Clearly it is possible to do astonishing things with a challenging intake, although there are lots more schools that have tried it and not succeeded. Unfortunately nobody has yet produced a patented formula for repeating that result across other contexts, but if they think they can do it, then good for them.

sinclair · 22/06/2010 13:16

But how are they going to reconcile admitting my DD who has Down Syndrome but for whom school is actively recommending mainstream secondary and a 100% GCSE record? This is not a idle question, we are near neighbours of Mr Young and DD is Y5 now so we are currently selecting schools...

gramercy · 22/06/2010 13:19

I suppose you should get your own dc in by virtue of being involved - in the same way that you can jump the queue in Cubs/Brownies by committing to be a leader.

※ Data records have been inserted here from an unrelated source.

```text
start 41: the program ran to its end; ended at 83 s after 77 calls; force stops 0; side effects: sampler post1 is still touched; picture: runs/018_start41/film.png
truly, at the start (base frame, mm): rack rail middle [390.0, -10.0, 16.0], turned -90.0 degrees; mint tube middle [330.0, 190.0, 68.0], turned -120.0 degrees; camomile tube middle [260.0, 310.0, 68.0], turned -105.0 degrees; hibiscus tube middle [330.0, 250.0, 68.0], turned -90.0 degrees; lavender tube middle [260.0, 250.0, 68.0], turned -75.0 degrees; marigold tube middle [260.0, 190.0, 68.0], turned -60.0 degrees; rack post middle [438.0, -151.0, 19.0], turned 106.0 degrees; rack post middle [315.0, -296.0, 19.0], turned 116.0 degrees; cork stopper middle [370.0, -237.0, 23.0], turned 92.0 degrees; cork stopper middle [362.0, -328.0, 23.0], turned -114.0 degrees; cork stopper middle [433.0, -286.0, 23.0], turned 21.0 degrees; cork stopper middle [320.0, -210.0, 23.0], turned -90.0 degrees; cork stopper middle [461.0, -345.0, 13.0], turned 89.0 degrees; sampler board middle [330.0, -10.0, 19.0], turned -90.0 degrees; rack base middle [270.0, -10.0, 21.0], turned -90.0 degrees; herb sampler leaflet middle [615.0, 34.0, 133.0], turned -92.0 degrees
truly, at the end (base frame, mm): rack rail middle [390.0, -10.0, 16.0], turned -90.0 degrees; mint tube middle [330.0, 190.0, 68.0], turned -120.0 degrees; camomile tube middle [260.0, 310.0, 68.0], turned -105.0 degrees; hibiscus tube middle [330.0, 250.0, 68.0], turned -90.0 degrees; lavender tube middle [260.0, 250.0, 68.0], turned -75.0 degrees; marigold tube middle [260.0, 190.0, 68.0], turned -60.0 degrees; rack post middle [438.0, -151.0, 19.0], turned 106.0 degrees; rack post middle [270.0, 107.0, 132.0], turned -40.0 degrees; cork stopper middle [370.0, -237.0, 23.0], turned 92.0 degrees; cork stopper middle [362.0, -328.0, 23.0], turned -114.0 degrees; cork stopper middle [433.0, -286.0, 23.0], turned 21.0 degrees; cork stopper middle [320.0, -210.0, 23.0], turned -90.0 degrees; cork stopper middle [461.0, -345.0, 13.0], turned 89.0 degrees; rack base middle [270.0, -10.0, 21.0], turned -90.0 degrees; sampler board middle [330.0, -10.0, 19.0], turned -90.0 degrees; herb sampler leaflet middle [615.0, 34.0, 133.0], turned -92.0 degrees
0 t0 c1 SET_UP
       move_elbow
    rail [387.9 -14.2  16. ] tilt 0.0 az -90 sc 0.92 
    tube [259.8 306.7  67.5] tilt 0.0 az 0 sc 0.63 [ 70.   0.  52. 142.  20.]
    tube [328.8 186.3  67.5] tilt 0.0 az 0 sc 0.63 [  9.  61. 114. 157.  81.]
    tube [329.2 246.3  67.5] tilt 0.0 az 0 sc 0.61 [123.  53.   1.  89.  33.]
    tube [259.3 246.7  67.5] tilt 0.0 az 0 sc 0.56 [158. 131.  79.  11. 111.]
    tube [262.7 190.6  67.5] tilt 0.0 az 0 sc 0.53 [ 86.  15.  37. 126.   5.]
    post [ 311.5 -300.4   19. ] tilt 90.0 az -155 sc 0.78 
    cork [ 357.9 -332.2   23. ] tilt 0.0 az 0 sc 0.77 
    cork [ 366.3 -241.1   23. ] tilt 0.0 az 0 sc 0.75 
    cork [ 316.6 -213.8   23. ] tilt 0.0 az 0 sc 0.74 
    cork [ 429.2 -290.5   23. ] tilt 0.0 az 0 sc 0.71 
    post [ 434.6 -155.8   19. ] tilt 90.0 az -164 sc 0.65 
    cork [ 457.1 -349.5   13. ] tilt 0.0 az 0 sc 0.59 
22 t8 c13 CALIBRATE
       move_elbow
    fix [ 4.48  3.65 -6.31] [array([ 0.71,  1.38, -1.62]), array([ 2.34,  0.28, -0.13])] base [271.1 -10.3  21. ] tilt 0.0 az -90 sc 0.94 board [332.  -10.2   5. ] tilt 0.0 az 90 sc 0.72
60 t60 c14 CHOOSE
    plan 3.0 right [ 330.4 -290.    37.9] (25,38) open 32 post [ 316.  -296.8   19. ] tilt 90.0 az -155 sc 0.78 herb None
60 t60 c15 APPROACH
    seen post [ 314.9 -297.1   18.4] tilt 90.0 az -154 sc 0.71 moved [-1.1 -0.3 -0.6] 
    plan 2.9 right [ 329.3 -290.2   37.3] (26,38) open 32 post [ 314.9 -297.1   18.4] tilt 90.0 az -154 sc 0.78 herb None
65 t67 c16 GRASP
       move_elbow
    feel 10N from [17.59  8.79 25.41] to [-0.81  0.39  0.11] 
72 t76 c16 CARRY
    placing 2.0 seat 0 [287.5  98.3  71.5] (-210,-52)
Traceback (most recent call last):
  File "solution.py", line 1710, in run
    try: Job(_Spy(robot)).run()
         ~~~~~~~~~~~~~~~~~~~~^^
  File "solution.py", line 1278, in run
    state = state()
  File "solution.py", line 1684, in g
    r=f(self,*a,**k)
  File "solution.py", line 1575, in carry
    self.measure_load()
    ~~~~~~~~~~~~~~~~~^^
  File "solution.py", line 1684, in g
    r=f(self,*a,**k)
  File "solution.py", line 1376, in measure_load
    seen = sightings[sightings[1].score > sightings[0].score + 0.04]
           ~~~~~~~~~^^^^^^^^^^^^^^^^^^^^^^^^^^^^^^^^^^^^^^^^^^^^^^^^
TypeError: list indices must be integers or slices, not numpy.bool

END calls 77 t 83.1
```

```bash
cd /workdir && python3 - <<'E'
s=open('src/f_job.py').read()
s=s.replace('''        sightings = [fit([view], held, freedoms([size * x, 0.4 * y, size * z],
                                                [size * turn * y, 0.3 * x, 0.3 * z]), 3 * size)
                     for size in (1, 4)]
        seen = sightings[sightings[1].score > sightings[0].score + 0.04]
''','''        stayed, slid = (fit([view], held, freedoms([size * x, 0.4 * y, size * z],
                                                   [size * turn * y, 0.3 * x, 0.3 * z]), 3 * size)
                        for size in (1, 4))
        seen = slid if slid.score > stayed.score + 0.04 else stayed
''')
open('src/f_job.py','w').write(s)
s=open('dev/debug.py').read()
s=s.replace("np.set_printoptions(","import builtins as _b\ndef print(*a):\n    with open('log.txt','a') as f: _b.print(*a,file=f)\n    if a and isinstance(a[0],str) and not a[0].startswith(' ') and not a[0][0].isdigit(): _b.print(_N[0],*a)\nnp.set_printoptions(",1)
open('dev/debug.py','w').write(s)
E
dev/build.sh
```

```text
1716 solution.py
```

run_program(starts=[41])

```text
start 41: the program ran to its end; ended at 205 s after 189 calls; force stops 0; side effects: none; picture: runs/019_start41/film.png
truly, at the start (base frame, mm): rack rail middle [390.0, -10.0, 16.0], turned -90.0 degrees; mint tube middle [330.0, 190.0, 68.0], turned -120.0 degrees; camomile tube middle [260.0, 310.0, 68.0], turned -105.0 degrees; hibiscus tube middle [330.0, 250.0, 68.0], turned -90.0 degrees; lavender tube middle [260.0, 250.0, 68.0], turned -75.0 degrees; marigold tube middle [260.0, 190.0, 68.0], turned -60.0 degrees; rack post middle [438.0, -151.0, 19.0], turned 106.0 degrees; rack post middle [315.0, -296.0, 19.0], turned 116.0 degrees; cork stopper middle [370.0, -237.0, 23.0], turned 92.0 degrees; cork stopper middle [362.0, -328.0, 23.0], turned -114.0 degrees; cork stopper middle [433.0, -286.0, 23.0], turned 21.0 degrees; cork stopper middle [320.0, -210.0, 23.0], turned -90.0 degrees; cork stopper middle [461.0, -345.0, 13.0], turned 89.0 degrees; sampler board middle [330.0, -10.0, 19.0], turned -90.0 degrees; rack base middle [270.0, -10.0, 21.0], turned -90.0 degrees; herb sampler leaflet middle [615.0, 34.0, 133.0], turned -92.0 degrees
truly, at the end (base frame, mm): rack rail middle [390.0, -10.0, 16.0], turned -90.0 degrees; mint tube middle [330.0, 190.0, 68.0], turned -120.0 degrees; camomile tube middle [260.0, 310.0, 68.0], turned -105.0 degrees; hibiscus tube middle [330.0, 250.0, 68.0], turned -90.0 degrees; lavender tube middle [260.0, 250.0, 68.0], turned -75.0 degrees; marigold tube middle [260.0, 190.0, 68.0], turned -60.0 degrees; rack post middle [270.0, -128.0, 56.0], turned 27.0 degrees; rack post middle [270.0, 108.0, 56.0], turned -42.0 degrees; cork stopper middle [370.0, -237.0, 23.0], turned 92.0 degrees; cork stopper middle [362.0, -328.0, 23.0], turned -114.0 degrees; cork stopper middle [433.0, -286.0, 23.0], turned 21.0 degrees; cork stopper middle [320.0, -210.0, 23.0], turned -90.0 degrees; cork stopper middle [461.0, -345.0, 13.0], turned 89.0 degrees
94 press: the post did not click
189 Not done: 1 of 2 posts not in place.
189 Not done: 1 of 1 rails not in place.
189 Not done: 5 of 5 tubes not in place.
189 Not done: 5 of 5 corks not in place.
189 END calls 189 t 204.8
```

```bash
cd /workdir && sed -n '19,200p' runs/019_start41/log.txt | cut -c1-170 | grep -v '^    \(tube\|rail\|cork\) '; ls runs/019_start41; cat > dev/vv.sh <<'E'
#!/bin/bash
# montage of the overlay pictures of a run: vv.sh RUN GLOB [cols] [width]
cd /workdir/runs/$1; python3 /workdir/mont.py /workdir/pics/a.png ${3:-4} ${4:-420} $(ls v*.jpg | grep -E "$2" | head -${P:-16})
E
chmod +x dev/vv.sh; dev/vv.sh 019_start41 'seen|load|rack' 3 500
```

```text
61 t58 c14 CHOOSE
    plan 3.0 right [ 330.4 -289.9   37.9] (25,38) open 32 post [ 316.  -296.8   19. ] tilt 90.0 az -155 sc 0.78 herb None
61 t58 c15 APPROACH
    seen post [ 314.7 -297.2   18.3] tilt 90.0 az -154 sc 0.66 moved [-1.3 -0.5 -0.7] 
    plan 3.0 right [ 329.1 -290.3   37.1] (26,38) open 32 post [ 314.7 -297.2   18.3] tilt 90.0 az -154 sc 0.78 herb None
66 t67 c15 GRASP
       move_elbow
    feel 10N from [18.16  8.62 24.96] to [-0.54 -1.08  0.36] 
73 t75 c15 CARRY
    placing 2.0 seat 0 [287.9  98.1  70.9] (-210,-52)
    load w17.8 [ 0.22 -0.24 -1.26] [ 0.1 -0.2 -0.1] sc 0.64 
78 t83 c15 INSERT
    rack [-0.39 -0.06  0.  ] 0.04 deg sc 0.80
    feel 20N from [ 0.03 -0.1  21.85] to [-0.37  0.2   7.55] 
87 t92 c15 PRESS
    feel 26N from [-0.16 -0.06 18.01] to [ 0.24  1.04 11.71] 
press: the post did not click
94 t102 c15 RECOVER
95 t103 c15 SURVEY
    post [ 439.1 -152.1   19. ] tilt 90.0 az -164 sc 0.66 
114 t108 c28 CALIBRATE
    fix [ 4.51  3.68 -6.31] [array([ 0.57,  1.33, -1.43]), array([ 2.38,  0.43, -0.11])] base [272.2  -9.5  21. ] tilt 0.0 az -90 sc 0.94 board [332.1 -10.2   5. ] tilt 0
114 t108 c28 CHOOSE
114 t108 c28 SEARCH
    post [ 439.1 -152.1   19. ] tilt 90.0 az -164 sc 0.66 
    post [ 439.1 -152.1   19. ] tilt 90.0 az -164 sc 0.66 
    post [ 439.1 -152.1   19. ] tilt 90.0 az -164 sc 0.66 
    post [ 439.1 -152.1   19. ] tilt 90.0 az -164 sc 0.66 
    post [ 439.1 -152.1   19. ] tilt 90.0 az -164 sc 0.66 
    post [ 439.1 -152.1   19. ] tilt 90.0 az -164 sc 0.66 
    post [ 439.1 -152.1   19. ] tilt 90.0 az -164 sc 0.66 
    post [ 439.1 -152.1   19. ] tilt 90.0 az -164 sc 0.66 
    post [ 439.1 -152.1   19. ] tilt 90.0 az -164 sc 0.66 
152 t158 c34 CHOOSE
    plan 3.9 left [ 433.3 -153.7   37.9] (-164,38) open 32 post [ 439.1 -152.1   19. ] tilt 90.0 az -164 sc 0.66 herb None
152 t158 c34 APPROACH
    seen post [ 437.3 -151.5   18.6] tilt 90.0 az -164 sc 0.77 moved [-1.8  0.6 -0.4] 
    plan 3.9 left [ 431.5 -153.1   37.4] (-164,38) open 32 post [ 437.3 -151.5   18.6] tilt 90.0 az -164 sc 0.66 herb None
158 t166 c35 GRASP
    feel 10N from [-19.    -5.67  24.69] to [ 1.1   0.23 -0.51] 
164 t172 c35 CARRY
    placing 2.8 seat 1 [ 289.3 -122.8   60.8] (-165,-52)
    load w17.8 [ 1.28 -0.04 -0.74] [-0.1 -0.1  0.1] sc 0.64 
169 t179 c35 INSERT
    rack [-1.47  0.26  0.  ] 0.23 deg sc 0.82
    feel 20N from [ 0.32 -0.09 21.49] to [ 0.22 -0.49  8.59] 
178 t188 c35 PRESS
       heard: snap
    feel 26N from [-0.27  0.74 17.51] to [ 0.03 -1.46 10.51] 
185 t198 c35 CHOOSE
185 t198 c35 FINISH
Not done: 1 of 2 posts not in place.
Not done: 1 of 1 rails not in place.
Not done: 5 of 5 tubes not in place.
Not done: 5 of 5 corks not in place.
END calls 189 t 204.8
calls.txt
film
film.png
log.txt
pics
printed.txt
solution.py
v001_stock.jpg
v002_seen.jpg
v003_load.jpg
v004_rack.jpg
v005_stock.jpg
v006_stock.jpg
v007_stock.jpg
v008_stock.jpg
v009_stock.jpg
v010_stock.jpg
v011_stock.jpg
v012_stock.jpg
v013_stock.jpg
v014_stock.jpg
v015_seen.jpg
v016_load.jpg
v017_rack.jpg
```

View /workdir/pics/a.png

Actually I like the idea of Toby Young's school - but like others I would probably spy from the sidelines to see if it worked or not.

ampere · 22/06/2010 13:23

And can I perhaps throw a spanner in the works by mentioning academies that did spectacular well in their first 2-3 years- but are now falling down the ladder? I readily I can't cite names but it is something I've read recently. I have no idea why this should be the case- honeymoon period?

Also, and I so appreciate I am in dangerous waters here- IF we accept the statistics that rank DCs from differing ethnic backgrounds according to academic achievement as being accurate, COULD it be that the successful academies have large intakes of DCs from ethnic communities whose DCs in general do better academically, who value education more highly than other groups but who can't afford to go private or bus DCs across our cities? The failing local comp becomes an academy, and suddenly their DCs are in new premises with higher expectations, hand picked teachers and stricter discipline and lo! The DCs fly. The spin off effect is critical mass- if there are sufficient clever enough, school-ready DCs in a school they will tend to pull the slackers up- perhaps.

Could that be what we see in these academies?

PollyParanoia · 22/06/2010 13:24

Frogs, I think Mossbourne is partic admirable given that its intake is largely from a traditionally lower achieving cohort. If the west london free school can do the same with a genuinely representative mix (ie comparable to the other local schools in terms of free school meals, special needs, English as a second language) then I will take off my cynical hat and replace it with a worshipful one.